Computational Insights into the Intramolecular Aromatic C–C Coupling Catalyzed by the Cytochrome P450 Enzyme CYP121 from Mycobacterium tuberculosis

Abstract

CYP121 is a P450 enzyme that catalyzes the intramolecular C–C coupling of its native substrate, dicyclotyrosine (cYY). According to previous suggestions, when the cosubstrate peracetic acid was used to generate Cpd I, the substrate cYY was suggested to participate in the cleavage of the O–O bond; however, whether cYY is involved in the formation of Cpd I and how two distant aromatic carbon atoms are activated are still unclear. Here, we constructed computational models and performed QM/MM calculations to clarify the reaction mechanism.
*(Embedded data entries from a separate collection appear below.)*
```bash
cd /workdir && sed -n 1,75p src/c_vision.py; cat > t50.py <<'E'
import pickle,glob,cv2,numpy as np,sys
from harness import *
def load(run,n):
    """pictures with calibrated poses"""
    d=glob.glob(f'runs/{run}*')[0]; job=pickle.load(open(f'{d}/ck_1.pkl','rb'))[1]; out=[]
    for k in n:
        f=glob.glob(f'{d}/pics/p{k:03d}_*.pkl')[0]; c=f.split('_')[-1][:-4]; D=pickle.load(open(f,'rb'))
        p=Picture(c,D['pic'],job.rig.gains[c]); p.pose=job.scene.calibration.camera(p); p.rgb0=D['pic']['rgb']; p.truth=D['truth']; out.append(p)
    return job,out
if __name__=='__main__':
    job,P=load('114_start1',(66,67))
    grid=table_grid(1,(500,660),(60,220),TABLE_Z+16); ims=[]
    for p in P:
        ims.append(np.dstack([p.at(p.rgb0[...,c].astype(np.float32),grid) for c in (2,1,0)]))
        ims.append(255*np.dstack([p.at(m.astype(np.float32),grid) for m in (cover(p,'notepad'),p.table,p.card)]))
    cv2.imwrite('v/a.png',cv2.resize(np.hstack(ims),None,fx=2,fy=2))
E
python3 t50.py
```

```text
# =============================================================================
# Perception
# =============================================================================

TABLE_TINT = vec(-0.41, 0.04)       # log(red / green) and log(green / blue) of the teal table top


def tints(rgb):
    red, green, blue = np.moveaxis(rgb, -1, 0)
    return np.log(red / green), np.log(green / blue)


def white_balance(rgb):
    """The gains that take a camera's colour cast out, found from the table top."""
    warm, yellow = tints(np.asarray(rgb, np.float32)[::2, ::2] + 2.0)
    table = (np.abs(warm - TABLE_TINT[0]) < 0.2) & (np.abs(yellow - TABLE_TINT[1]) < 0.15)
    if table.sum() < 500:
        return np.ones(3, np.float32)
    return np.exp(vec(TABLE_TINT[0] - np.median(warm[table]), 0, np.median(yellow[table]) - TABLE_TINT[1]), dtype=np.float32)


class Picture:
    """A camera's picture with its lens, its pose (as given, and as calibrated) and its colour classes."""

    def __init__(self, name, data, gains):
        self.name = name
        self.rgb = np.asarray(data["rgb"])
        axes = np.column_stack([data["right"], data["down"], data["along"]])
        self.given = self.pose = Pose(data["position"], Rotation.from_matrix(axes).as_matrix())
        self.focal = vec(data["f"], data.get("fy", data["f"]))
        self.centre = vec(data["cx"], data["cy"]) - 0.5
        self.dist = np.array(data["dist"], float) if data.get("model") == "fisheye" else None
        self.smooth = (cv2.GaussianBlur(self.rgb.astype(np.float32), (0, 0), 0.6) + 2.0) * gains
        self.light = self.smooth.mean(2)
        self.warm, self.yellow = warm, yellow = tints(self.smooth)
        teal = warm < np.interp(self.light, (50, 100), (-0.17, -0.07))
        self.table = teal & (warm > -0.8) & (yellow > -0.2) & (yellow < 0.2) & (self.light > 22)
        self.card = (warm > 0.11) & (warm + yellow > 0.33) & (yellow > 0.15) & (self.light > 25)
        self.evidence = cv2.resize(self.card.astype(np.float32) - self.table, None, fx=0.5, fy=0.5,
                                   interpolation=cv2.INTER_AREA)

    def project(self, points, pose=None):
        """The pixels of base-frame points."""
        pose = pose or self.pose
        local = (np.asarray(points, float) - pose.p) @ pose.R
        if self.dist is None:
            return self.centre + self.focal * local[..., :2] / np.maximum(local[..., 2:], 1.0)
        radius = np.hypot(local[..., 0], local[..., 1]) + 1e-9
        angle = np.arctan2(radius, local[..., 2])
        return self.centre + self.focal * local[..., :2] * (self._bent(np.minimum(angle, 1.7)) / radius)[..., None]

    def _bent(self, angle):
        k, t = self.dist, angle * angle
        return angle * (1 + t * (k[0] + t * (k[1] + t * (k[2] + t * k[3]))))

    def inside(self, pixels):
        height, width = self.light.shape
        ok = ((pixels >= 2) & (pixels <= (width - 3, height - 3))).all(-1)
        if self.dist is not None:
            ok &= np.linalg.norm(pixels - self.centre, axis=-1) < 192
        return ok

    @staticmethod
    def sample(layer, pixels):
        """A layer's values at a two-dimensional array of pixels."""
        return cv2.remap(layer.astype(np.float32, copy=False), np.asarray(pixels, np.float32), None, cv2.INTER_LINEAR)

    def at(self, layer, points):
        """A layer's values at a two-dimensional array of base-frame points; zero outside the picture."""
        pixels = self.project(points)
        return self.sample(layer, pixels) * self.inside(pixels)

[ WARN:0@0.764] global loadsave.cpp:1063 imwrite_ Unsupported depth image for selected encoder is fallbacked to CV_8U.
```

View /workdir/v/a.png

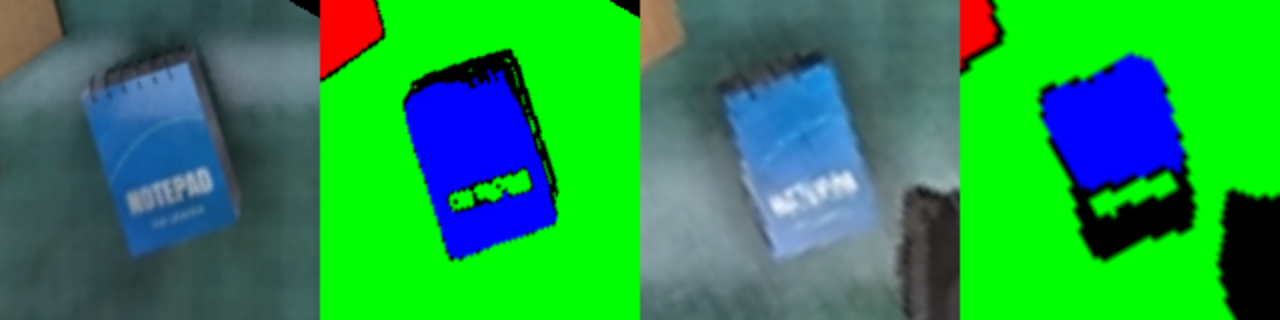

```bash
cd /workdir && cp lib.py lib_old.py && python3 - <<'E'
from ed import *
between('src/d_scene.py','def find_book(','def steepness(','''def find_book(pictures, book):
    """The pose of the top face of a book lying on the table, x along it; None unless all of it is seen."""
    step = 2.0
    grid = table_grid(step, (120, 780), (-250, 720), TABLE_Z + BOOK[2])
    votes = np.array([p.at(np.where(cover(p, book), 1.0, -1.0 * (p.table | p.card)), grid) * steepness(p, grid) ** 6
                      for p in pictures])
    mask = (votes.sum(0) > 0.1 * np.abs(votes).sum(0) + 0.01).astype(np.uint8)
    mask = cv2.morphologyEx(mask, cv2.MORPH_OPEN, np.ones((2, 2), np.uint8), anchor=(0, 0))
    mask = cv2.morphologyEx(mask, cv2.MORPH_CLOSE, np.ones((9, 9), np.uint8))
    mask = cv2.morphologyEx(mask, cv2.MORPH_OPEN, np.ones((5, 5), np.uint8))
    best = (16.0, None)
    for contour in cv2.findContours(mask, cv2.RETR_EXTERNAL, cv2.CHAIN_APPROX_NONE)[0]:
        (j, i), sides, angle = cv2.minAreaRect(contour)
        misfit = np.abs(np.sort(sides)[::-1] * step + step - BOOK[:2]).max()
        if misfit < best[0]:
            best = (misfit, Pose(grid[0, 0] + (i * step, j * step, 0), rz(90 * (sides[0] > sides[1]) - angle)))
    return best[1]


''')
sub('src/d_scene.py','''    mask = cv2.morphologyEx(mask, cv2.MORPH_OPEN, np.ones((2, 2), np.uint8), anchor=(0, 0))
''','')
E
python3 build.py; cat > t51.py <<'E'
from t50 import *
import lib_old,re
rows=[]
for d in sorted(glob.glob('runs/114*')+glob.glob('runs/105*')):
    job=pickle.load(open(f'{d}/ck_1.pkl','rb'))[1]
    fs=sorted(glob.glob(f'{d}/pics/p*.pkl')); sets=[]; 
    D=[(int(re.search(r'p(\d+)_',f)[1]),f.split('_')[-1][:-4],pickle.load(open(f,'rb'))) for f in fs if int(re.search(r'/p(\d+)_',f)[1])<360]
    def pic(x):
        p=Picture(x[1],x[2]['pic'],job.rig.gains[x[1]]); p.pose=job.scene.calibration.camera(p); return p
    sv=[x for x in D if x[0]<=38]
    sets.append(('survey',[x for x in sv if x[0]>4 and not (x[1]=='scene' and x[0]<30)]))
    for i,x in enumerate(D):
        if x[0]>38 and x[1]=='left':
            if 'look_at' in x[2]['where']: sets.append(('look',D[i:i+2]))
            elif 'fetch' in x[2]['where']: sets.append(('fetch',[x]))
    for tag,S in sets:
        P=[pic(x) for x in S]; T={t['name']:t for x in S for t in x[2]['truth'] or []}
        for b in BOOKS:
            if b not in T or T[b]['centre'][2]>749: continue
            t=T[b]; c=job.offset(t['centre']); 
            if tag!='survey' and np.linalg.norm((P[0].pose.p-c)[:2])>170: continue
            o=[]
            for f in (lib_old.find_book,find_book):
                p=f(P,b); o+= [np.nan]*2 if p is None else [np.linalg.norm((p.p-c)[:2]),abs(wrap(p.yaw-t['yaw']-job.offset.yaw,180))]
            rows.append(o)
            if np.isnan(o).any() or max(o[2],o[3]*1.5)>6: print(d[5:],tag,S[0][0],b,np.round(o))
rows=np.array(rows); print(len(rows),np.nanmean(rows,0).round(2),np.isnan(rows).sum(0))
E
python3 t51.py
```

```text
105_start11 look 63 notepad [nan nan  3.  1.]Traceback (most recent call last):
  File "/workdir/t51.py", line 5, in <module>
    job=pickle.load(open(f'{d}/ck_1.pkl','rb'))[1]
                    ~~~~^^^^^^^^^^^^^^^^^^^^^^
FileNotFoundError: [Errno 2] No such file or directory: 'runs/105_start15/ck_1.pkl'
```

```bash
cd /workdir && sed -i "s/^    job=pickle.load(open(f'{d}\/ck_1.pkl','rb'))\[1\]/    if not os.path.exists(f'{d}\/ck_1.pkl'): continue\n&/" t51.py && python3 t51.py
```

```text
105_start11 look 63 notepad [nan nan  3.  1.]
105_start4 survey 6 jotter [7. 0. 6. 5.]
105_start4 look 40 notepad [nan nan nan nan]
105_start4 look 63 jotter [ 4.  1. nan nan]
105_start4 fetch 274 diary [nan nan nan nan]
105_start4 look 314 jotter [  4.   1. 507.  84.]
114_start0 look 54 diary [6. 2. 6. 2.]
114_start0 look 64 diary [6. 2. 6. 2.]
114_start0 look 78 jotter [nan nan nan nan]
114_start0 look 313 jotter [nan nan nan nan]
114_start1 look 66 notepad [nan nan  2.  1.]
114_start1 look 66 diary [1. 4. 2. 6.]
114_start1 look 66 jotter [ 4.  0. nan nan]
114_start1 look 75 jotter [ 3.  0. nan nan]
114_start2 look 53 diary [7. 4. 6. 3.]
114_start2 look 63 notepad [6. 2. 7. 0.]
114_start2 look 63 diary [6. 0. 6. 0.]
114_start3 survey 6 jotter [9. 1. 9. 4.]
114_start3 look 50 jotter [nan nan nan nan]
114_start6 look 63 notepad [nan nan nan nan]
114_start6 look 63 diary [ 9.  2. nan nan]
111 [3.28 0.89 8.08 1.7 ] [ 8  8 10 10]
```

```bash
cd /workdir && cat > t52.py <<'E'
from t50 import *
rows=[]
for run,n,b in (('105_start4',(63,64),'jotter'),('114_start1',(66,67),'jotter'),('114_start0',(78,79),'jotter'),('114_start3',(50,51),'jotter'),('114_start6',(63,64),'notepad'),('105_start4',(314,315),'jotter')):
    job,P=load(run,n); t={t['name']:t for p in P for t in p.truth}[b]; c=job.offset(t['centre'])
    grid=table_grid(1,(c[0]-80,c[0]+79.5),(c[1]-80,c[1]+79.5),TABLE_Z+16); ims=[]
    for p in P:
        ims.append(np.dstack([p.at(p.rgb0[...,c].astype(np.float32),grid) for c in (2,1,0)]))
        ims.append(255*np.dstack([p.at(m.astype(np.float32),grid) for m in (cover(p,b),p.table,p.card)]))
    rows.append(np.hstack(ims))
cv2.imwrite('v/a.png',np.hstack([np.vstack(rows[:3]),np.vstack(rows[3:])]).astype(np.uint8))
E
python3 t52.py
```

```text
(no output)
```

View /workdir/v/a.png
On the basis of our calculation results, cYY is not involved in the formation of Cpd I, and the C–C coupling reaction starts from hydrogen abstraction. In the second stage, the substrate should first undergo a complex conformational change, leading to two phenolic hydroxyls of cYY close to each other. In the subsequent reaction, the resultant Cpd II again abstracts a hydrogen atom from the proximal tyrosine to generate the diradical intermediate. In addition, the C–C coupling occurs in the active site, but the final aromatization may be a nonenzymatic reaction. In general, the intramolecular C–C coupling requires two basic conditions, including the active site having good flexibility and the substrate itself having a suitable and rotatable skeleton.